Sie dachte an Blumen und Sterne, an Bilder und Träume. Sie dachte, wie er es gesagt, an Vögel, die aus der Luft fallen und sterben, und an ein Reh, das erschossen vor ihren Füßen lag. Sie dachte an Wege, die sie gehen würde, an Fahrten auf dem Meer, an Schmuck und an köstliche Gewänder. Aber es hatte kein Bindendes für sie, es löste sich alles wieder zu Stücken. Es riß in ihrem Innern eine Kette, und sie hatte das Bedürfnis, sich hinzulegen und einige Zeit zu weinen. Nicht lange; wenn dann das Weinen vorüber war, konnte es sein, daß sie sich wieder auf den morgigen Tag freute und auf Stephan Gunderam und auf die Hochzeit mit ihm.
»Gute Nacht, Christian,« sagte sie und bot ihm die Hand wie nach harmlosem Plaudern. Die Gegenstände im Zimmer hatten ein andres Aussehen. Auf dem Tisch stand eine geschliffene Schale mit Herbstzeitlosen; die weißen Stengel glichen den Fühlarmen eines Polypen. Die Nacht vor den Fenstern war nicht mehr dieselbe Nacht wie vordem. Man war auf eine eigne Art ganz frei, auf eine trotzige und rachsüchtige Art.
Christian war überrascht von ihrer Haltung und Gebärde. War sie als Mädchen zu ihm gekommen, so ging sie fort als Frau, ohne daß er sie angerührt hatte. »Ich will nachdenken,« sagte sie und nickte ihm mit einem großen, dunklen Blick zu, »ich wills verstehen lernen.«
So ging sie; ging in ihr reiches, armes, abenteuerliches, schweres, tändelndes Leben hinein.
Christian lauschte ihrem Schritt, der hinter der geschlossenen Tür schnell verklang. Er stand regungslos, mit tief gesenktem Kopf. Es war, auch für ihn, nicht mehr dieselbe Nacht wie vordem. Ungeachtet seines Gehorsams gegen die Stimme nagte der Zweifel an ihm, ob, was er getan, recht oder unrecht war, gut oder schlecht.
17
Eines Tages erhielt Christian einen Brief, der die Unterschrift von Iwan Michailowitsch Becker trug. Becker teilte ihm mit, daß er sich vorübergehend in Frankfurt aufhalte und daß eine gemeinsame Freundin ihm nahegelegt habe, Christian Wahnschaffe zu besuchen. Dies unterlasse er aber aus erwogenen Gründen. Wenn Christian Wahnschaffes Gesinnung derart sei, wie die gemeinsame Freundin vorauszusetzen scheine, möge er um eine Abendstunde zu ihm kommen.

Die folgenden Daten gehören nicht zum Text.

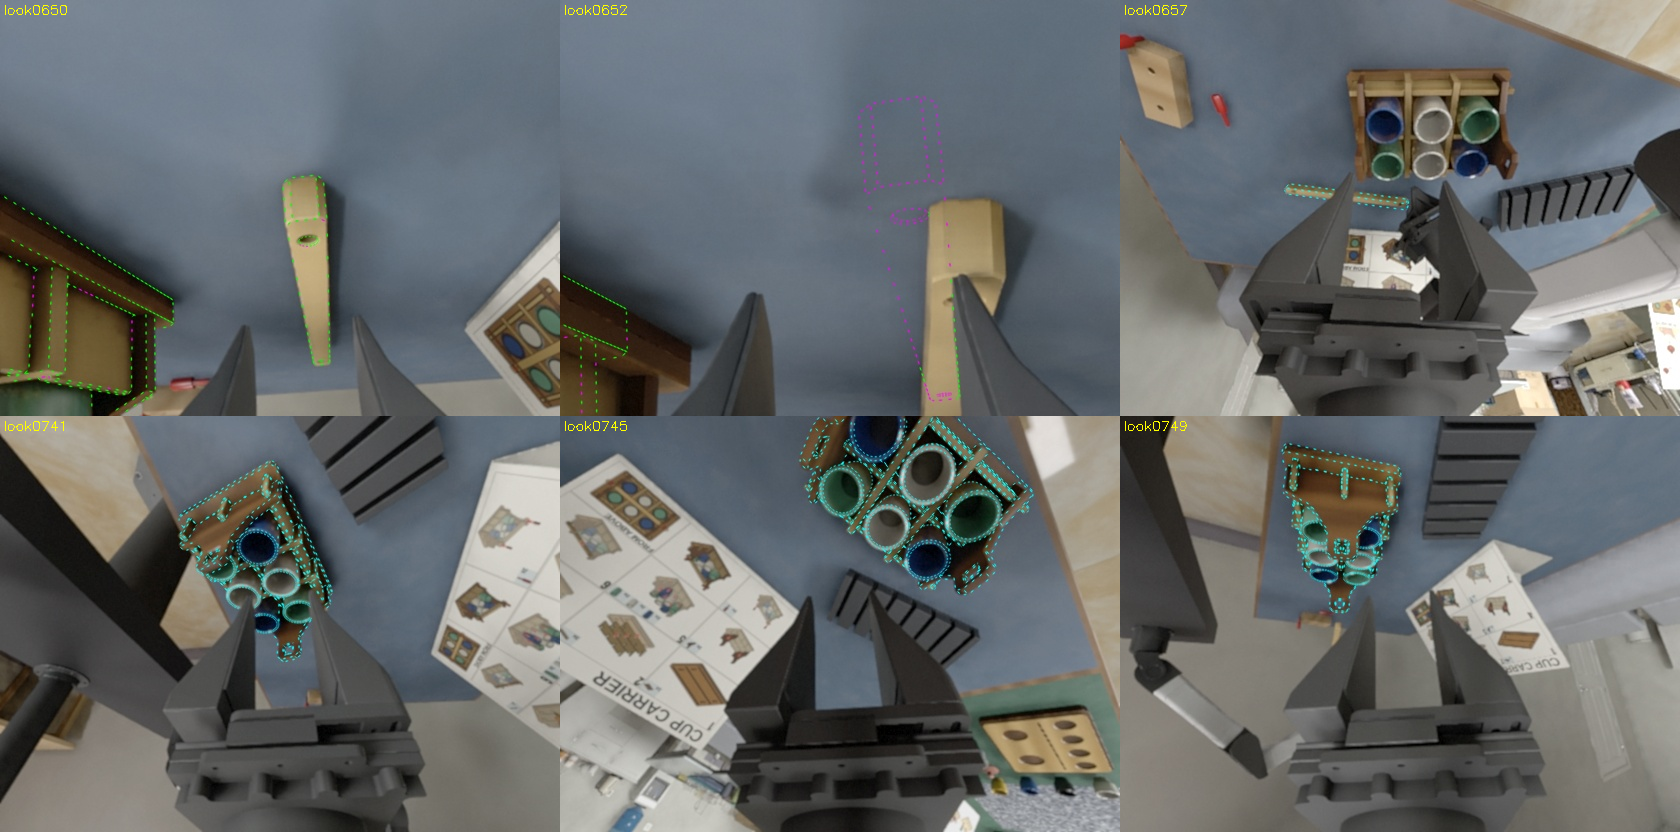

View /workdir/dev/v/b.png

Der Name Evas war nicht genannt; er sprach nur von der gemeinsamen Freundin; zweimal. Straße und Haus, wo Becker wohnte, waren angegeben.
Christians erste Regung war, der Aufforderung nicht zu folgen. Er sagte sich, daß er mit Iwan Becker nichts zu schaffen habe. Der Russe war ihm unsympathisch gewesen; seine Beziehung zu Eva Sorel hatte er mißbilligt und hochmütig übersehen. Sooft er sich seines häßlichen Gesichts, seines schleichenden Ganges, seiner stummen, düsteren Gegenwart erinnerte, überkam ihn ein Unbehagen. Was konnte er jetzt von ihm wollen? Weshalb dieser Ruf, in dem Drohendes war?
Nachdem er vergeblich versucht hatte, sich des Nachdenkens hierüber zu entschlagen, zeigte er Crammon den Brief, in der geheimen Erwartung, daß Crammon ihm widerraten werde, zu Becker zu gehen. Crammon las, zuckte die Achseln, sagte aber nichts. Crammon war in übler Laune, Crammon war verletzt; er spürte seit einiger Zeit schon, daß ihn Christian von seinem Vertrauen ausschloß. Außerdem dachte er an Eva Sorel mehr, als seiner Seelenruhe förderlich war. Er machte Fräulein von Einsiedel den Hof; das Fräulein war nicht taub gegen sein Werben, aber dieser Erfolg konnte Crammon das Gleichgewicht nicht zurückgeben, und der Brief riß die Wunde von neuem auf.
Mit Entschluß beendete Christian sein Schwanken und machte sich auf den Weg zu Becker. Das Haus lag in der Vorstadt; er mußte vier Stiegen einer Mietskaserne erklimmen. Er bemühte sich, nirgends anzustreifen, nicht an der Mauer, nicht am Geländer. Als er vor der Tür die Glocke zog, war sein Gesicht blaß von Beklommenheit und Widerwillen.
Wie leidend er aussieht, dachte Christian, als er in dem armselig möblierten Zimmer Iwan Becker gegenübersaß.